Essentially, this acceleration of the crisis is due to the energy war that the Kremlin started, in retaliation, against Western Europe, well aware of the latter’s dependence on Russian oil (for 27 per cent of its supplies) and, above all, Russian gas (for about 40 per cent); this dependence is particularly great in the cases of Italy and Germany, which prior to the energy war obtained nearly half of their gas from Gazprom, and Slovakia, Latvia and the Czech Republic, which depended entirely on this source. During the first nine months of 2022, the EU’s deficit in energy trade with Russia amounted to 491.4 billion euros compared with 179.6 billion the previous year.

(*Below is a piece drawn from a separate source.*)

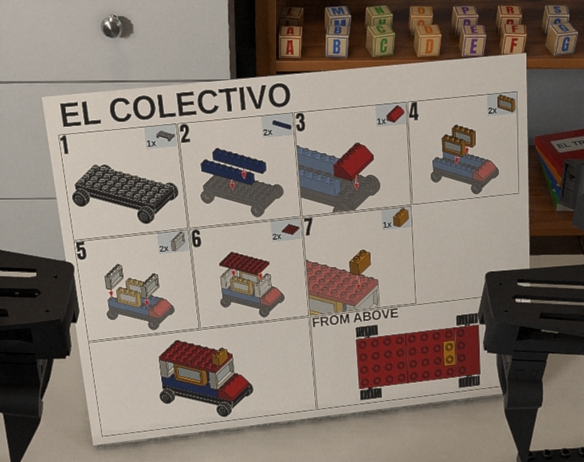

The predicament of Germany, Europe’s leading economy, which, having tied itself to Russia for its energy supplies, finds itself hugely exposed and vulnerable to threats, provides a striking illustration of the gravity of the crisis in which EU countries find themselves. German Chancellor Olaf Scholz admitted as much, warning that a gas embargo leading to “the loss of millions of jobs and of factories that would never open again (…) would have major consequences for our country (…) We cannot allow that to happen.”[4] His words were echoed by German industrialists and trade unions: an oil and gas embargo could push inflation into double figures, which would be a nightmare scenario for the Germans, as it would be the first time since the Second World War.
Europe, much more than the other countries active on the “economic deterrence” front, is in the midst of its third crisis of this new millennium, a completely different shock from the previous two because it constitutes a historic watershed, with political, economic and strategic implications that, for the sake of Europe’s very future, demand a change in perspective.
Russia’s retaliation — its progressive reduction of oil and gas supplies, and threat to cut them off altogether as winter approaches, as well as its exponentially rising energy prices — will clearly impact the countries of the EU in various ways, pushing up production costs for businesses, further slowing down production chains, causing inflation to soar and consumption to contract, and leading to more widespread social distress and greater recourse to public spending. This, with the situation likely to gather pace, could jeopardise the stability of the European economy and the social sustainability of European countries.
Economic data from Italy can be taken as an example to illustrate this point: in October 2022 inflation stood at +11.8 per cent (the highest level since 1984; moreover, in 2019 it had been just +0.6 per cent, leading to talk of “deflation” and falling prices), while the cost of groceries had risen to +13.1 per cent. In Italy, the resources set aside for dealing with rising energy prices in 2022 stand at around 60 billion, almost double what Spain has allocated.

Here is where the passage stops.